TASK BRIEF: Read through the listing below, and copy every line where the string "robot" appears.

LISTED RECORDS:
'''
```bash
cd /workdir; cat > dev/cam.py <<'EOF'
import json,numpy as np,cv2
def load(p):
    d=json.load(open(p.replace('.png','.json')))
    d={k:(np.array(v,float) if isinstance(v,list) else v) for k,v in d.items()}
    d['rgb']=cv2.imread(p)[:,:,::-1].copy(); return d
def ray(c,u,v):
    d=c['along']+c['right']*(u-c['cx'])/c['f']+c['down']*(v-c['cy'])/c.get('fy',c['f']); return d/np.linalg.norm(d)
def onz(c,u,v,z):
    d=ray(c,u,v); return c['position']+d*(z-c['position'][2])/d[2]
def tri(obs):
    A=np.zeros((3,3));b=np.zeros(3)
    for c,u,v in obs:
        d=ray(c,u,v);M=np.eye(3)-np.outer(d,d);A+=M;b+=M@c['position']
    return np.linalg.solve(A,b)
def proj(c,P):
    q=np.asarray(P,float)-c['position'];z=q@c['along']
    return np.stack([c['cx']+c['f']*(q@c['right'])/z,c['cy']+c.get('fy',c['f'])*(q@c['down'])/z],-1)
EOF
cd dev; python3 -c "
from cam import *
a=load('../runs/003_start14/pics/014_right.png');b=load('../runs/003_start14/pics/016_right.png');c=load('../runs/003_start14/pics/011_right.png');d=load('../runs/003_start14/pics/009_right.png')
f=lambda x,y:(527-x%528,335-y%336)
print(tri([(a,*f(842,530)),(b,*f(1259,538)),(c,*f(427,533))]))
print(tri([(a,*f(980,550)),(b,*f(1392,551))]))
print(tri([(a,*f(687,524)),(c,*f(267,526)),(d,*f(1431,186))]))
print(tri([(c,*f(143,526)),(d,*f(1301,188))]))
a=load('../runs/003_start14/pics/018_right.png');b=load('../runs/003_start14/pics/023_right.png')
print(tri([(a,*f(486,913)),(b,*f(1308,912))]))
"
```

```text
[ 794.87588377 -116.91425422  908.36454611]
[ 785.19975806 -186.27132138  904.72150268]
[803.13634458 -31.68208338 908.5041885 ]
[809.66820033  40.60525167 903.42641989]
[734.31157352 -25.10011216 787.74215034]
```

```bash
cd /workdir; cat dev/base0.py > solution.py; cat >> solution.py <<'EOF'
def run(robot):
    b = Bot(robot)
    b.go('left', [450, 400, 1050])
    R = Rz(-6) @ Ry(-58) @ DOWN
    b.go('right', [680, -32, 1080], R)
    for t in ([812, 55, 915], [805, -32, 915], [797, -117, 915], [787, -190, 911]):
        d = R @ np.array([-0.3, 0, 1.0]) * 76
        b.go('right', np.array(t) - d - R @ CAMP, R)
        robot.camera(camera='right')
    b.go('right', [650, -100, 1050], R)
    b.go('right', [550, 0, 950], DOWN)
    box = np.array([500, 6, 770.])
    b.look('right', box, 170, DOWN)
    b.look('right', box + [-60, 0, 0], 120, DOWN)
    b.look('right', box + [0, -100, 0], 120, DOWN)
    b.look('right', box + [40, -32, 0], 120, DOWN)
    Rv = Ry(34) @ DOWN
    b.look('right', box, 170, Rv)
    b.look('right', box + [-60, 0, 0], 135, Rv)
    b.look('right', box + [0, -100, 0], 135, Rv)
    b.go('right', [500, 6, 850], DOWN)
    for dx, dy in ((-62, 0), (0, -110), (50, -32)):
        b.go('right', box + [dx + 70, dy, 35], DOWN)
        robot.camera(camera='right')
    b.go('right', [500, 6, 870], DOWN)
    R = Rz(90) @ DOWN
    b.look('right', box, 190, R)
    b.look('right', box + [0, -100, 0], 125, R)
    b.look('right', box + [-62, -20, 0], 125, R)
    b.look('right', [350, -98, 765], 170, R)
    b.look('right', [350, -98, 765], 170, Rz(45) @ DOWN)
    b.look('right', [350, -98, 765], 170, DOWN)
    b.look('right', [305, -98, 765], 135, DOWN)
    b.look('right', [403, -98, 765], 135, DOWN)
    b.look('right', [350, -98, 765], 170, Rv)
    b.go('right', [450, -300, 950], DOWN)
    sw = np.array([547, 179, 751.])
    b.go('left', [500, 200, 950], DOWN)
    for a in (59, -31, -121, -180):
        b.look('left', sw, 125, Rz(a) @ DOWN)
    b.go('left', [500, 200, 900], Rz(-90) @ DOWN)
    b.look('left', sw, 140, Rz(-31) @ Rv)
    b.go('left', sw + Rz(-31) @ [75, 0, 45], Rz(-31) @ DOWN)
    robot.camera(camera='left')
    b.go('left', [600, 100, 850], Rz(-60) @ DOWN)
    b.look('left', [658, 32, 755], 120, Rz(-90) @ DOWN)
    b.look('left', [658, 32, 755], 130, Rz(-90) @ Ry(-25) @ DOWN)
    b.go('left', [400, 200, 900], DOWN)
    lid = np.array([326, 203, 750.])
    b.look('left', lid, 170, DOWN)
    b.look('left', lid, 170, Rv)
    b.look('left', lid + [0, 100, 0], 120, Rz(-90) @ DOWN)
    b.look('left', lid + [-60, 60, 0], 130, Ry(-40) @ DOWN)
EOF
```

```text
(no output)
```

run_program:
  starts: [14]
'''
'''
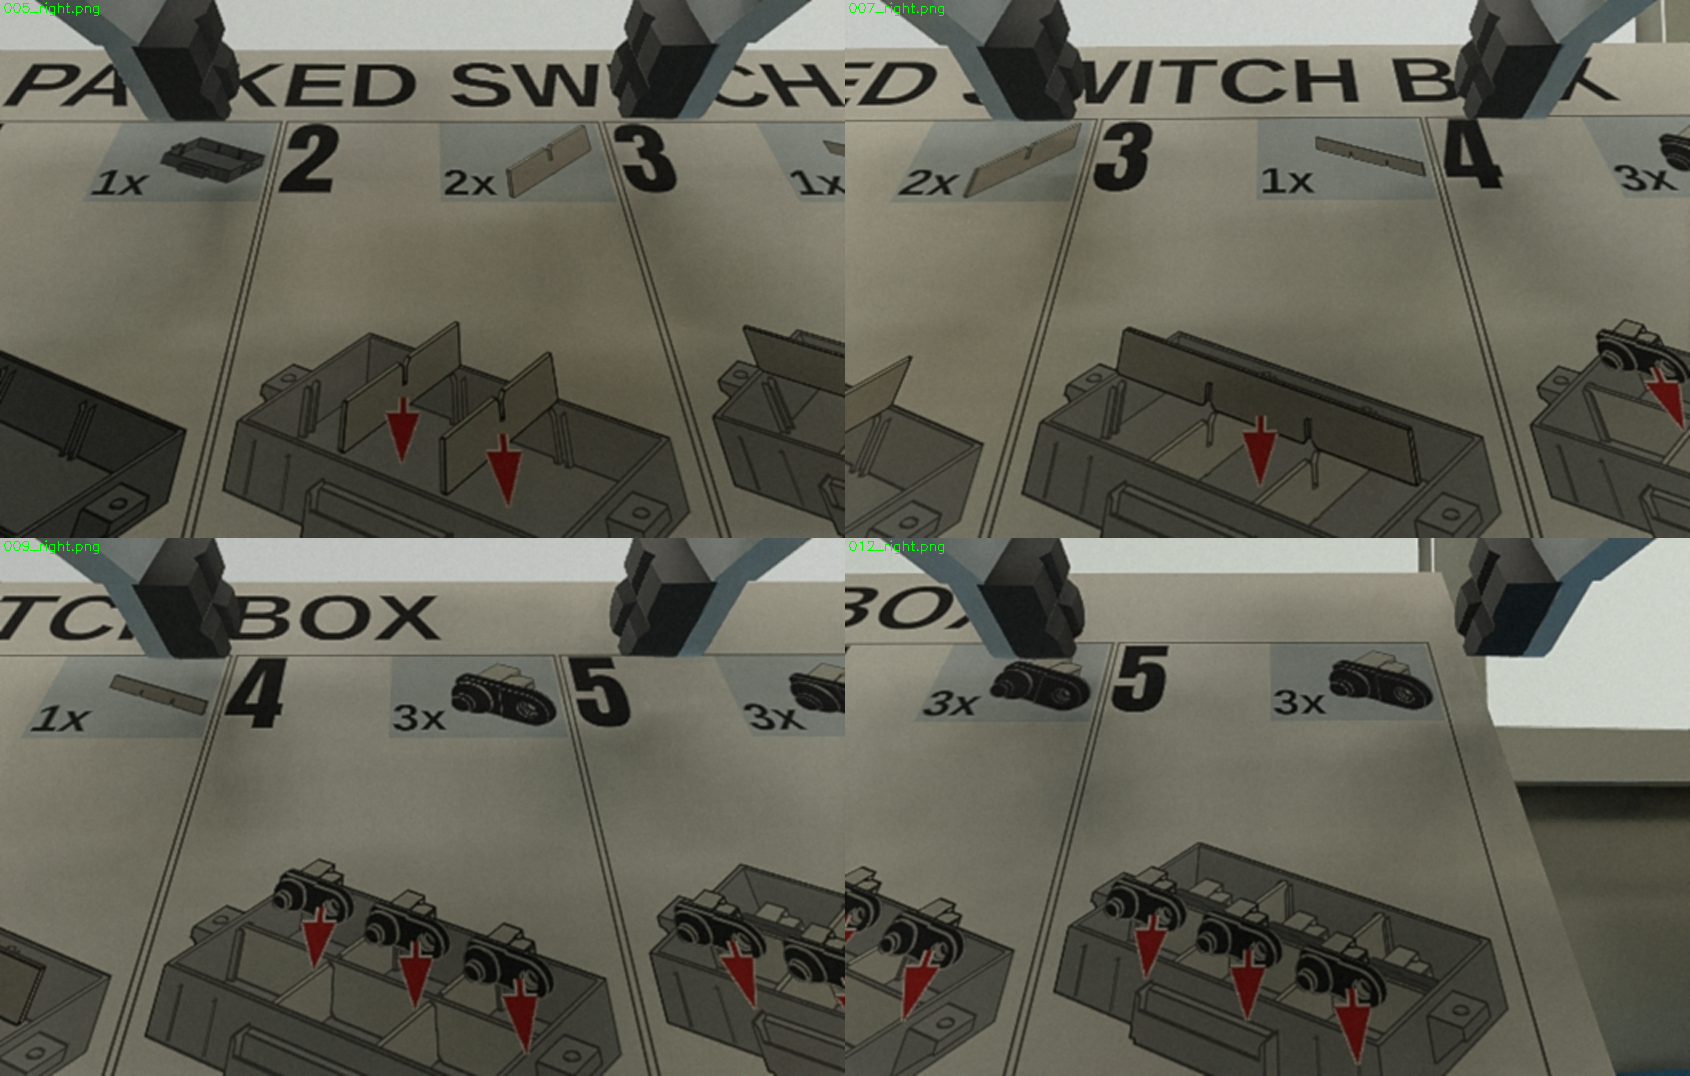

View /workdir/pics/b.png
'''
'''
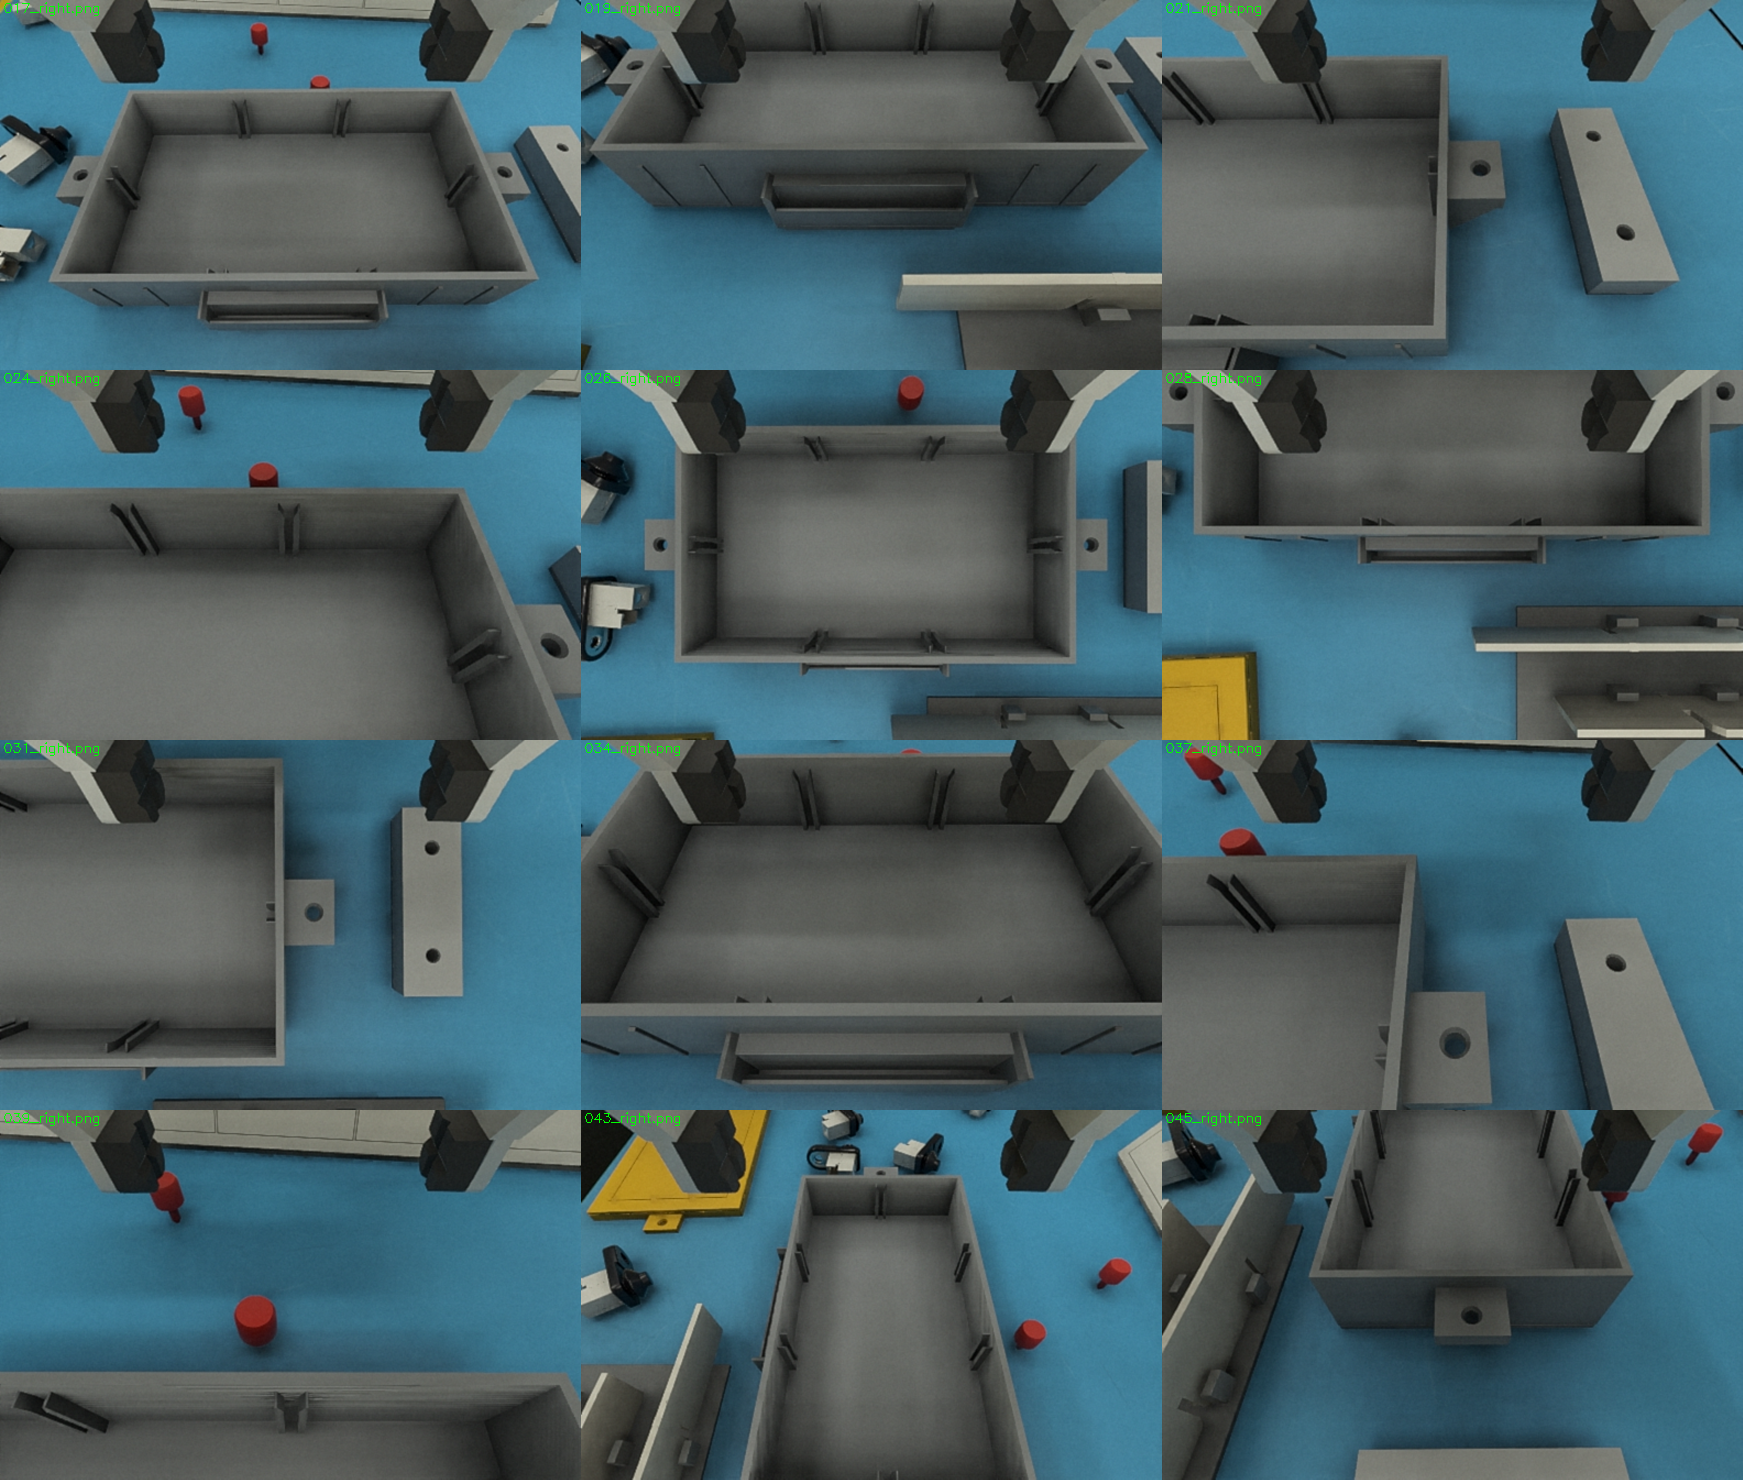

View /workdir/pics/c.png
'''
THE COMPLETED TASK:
def run(robot):
    b = Bot(robot)
        robot.camera(camera='right')
        robot.camera(camera='right')
    robot.camera(camera='left')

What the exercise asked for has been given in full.